Export growth pushes Geely Automobile past weak local demand
Overseas sales help boost carmaker's net profit by 9pc, making up for domestic slump
A sharp growth in exports not only rescued mainland carmaker Geely Automobile from weakening demand at home but also made it one of the best performers among its domestic rivals in the first half of this year.
Geely saw sales volume fall 9 per cent to 182,329 at home over the first six months. However, J.P. Morgan was optimistic that the group would nonetheless become "China's version of Hyundai" within the next decade.
The group sold 222,390 vehicles in the first six months - a year-on-year rise of 4 per cent. While exports accounted for less than one-fifth of the sales, volume nearly tripled to 40,061 units, which helped boost interim net profit by 9 per cent year on year to 1.02 billion yuan (HK$1.25 billion) - more than tripling the market's expectation of a 2.6 per cent growth.
Dongfeng Motor - another major domestic carmaker - saw net profit decline 67.5 per cent in the first six months, while BYD warned of a profit drop of up to 95 per cent for the same period.
Despite good sales, Geely was plagued with surging inventories, whose value rose 33 per cent year on year to 1.8 billion yuan in the first half, and an increase of 23 per cent in financial costs.
Geely executive director An Conghui said the group intended to raise stockpiles ahead of a relocation of its production plant in Shanghai and a plan to upgrade several of its models this month, which would reduce the production capacity level.
Meanwhile, group chief financial officer Daniel Li Donghui said financial costs should also be much lower in the second half following the central bank's two cuts in benchmark lending rates, in June and July.

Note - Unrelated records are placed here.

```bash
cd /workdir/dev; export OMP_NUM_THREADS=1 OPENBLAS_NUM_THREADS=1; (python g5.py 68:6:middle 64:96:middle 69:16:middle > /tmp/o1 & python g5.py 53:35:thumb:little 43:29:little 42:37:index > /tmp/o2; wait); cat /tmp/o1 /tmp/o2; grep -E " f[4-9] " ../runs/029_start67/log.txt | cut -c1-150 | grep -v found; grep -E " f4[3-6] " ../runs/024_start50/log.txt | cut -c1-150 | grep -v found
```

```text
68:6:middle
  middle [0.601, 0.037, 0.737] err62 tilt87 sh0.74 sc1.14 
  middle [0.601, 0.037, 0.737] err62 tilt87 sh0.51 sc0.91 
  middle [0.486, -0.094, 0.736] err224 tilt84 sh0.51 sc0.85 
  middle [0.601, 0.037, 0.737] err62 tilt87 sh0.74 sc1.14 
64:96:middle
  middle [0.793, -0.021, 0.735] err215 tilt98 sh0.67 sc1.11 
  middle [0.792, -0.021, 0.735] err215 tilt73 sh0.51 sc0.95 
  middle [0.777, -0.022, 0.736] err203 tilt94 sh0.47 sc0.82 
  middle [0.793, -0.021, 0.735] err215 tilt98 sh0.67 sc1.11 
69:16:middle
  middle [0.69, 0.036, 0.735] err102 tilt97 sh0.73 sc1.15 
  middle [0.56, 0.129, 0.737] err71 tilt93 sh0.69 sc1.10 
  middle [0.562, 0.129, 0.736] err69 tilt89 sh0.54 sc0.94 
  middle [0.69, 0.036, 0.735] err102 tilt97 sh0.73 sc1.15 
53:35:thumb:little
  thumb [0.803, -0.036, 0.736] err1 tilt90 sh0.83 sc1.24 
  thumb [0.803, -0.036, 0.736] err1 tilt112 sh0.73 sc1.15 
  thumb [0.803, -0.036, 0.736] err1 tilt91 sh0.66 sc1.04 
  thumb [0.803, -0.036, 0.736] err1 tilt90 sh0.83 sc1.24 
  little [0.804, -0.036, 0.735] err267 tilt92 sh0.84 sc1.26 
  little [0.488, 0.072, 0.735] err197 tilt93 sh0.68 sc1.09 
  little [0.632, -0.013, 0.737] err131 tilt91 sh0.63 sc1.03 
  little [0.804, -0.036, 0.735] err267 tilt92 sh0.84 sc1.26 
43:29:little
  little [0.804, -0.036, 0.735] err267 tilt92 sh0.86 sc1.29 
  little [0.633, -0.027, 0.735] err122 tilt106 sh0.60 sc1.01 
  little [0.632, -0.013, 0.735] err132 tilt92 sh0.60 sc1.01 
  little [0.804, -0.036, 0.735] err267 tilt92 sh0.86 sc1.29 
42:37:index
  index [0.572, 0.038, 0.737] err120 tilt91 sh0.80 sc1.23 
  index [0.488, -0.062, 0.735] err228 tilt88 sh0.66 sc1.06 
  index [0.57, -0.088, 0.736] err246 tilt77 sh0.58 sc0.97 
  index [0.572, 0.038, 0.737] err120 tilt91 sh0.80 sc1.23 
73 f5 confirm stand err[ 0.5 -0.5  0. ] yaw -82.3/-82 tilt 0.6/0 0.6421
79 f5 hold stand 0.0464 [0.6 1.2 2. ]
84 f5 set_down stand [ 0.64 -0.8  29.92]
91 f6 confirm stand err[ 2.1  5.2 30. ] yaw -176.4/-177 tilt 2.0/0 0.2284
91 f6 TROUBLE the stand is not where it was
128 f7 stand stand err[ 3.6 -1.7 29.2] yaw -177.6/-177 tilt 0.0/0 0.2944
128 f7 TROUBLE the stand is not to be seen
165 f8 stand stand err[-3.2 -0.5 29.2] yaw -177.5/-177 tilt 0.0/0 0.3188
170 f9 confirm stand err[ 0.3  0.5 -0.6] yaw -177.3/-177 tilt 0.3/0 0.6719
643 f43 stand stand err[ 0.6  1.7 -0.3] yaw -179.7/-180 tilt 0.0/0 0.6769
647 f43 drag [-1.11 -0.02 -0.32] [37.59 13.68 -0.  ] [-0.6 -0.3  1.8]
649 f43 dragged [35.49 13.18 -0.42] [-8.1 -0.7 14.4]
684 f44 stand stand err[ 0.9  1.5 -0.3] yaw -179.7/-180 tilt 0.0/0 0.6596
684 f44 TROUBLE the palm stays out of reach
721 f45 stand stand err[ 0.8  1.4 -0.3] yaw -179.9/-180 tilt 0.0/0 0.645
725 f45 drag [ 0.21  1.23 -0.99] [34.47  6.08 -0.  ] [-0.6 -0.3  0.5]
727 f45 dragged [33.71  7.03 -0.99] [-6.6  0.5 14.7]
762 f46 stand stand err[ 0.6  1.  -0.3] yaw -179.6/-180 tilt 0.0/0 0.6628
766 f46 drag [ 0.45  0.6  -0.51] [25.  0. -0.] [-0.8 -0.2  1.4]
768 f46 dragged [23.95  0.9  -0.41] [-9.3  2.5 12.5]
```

Despite stagnant local demand, Geely chief executive Gui Shengyue predicted improved profit margins in the second half as the company sought to meet more than three-quarters of an expected sales target of 30,000 sport utility vehicles this year, which would give a profit margin of more than 20 per cent compared with 17.4 per cent for the group overall.
"We are confident of the group's performance in the second half, as we have launched a number of new models between May and July that could help boost demand," Gui said.
Geely's share price closed 0.74 per cent higher at HK$2.74 yesterday, compared with a 1.06 per cent loss in the Hang Seng Index.